In the first year of the trial of Kosovo’s former President Hashim Thaci and three co-defendants, the Hague war crimes court has heard testimony about murder and torture, but many sessions have been held behind closed doors.
The day before the April 3 anniversary of the start of the war crimes and crimes against humanity trial of four former Kosovo Liberation Army, KLA leaders, including Kosovo’s ex-President Hashim Thaci, the proceedings continued as they have done for a lot of the trial – in a closed session, with no press or public access.
The 54th witness in the trial at the Kosovo Specialist Chambers in The Hague mainly testified in private, as 31 others have done.
Around 60 per cent of the 54 prosecution witnesses testified in mainly closed sessions during the first year of the trial. In the first months of 2024, of the 15 prosecution witnesses who testified, 11 were not heard by the public.
This creates the perceived problem of a lack of transparency, said Amer Alija, a lawyer at the Humanitarian Law Centre Kosovo.
Alija told BIRN that “bearing in mind that this trial is monitored by journalists and monitors, we hear a lot of criticism about the closed sessions because the public wants to know what the witnesses will testify about”.
The court has been keen to ensure the safety of protected witnesses after previous incidents of witness-tampering at other KLA-related trials at the Yugoslav war crimes tribunal in The Hague. Alija noted that “the trial panel has to decide between transparency and the security of the witnesses, and security always comes first”.
The perceived lack of transparency has nurtured mistrust of the proceedings among Kosovo Albanians. The so-called ‘Special Court’ is highly unpopular in Kosovo, where it is seen as an attempt to tarnish the KLA’s just war for freedom from Serbian repression.
On November 7, 2023, the judges issued an oral order aimed at ensuring greater publicity for the proceedings.

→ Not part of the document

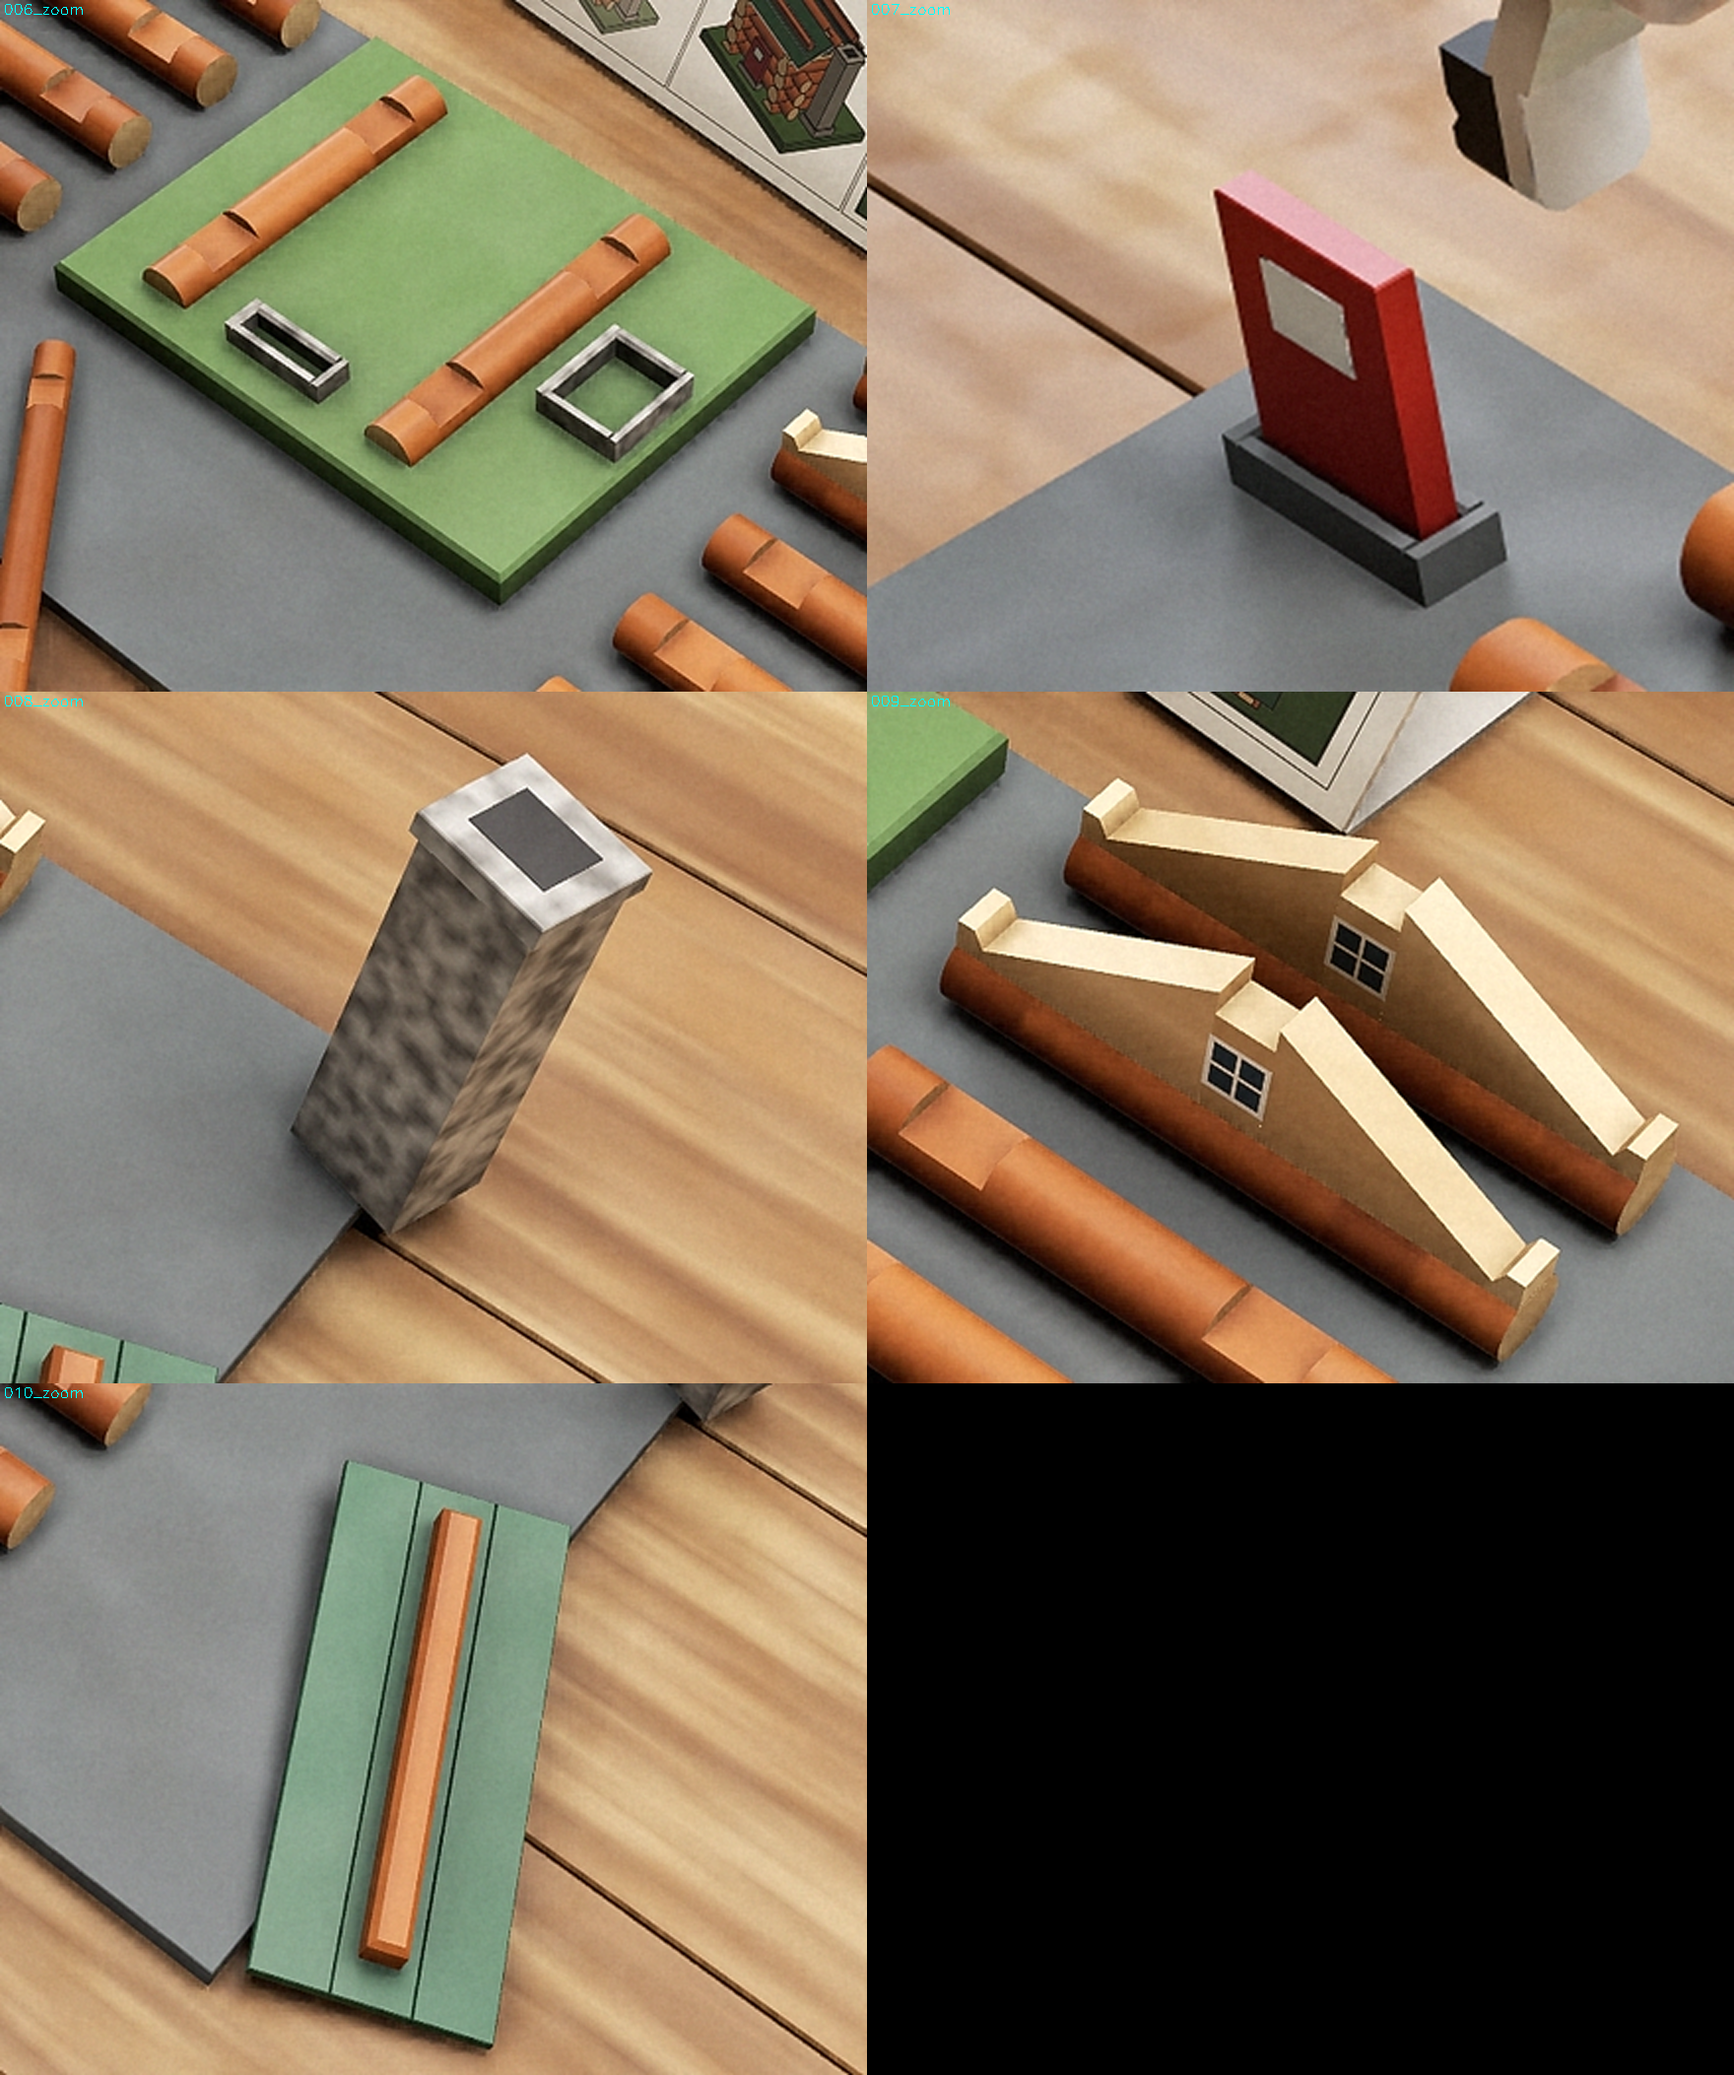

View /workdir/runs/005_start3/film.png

It was a follow-up to a previous order instructing the prosecution and defence to try to make the proceedings more public “in view of the number of private or closed sessions”.
When asking for a protected witness’ testimony or confidential information to be redacted from publicly-available documents, the prosecution and defence “should account for the need to ensure the greatest amount of publicity, while also ensuring the effective protection of those who have been granted protective measures”, a subsequent press briefing from the court said.
It remains to be seen if this will make much difference in the second year of what looks set to be a lengthy trial.
Witness intimidation charges
The four defendants in the trial – Thaci, Kadri Veseli, Jakup Krasniqi and Rexhep Selimi – are accused of having individual and command responsibility for crimes committed against prisoners held at KLA detention facilities in Kosovo and neighbouring Albania, including 102 murders.
The crimes were allegedly committed between at least March 1998 and September 1999, during and just after the war with Serbian forces. The defendants have pleaded not guilty to all charges.
Despite attempts to shield witnesses, intimidation has been a constant problem for the court. The Specialist Chambers has already convicted the leader of the KLA War Veterans’ Organisation, Hysni Gucati, and his deputy Nasim Haradinaj of obstruction of justice and intimidation of witnesses.
A pre-trial judge has also decided to send another witness intimidation case against former KLA members for trial. The accused – Sabit Januzi, Ismet Bahtijari and Haxhi Shala – deny trying to pressurise witnesses into not giving or withdrawing evidence.
The prosecution has further accused Thaci and co-defendants Veseli and Selimi of attempting to interfere with witnesses, which they denied. The allegations led to the imposition of restrictions on their visits and phone calls, which Kosovo’s Council for the Defence of Human Rights and Freedoms described as an attempt to “penalise” the defendants, showing a disregard for their human rights.
Organised force or decentralised militia?
In the trial so far, the defence has been trying to prove the Kosovo Liberation Army didn’t have a proper army command structure, so the defendants couldn’t have been responsible for any crimes committed by lower-ranking fighters.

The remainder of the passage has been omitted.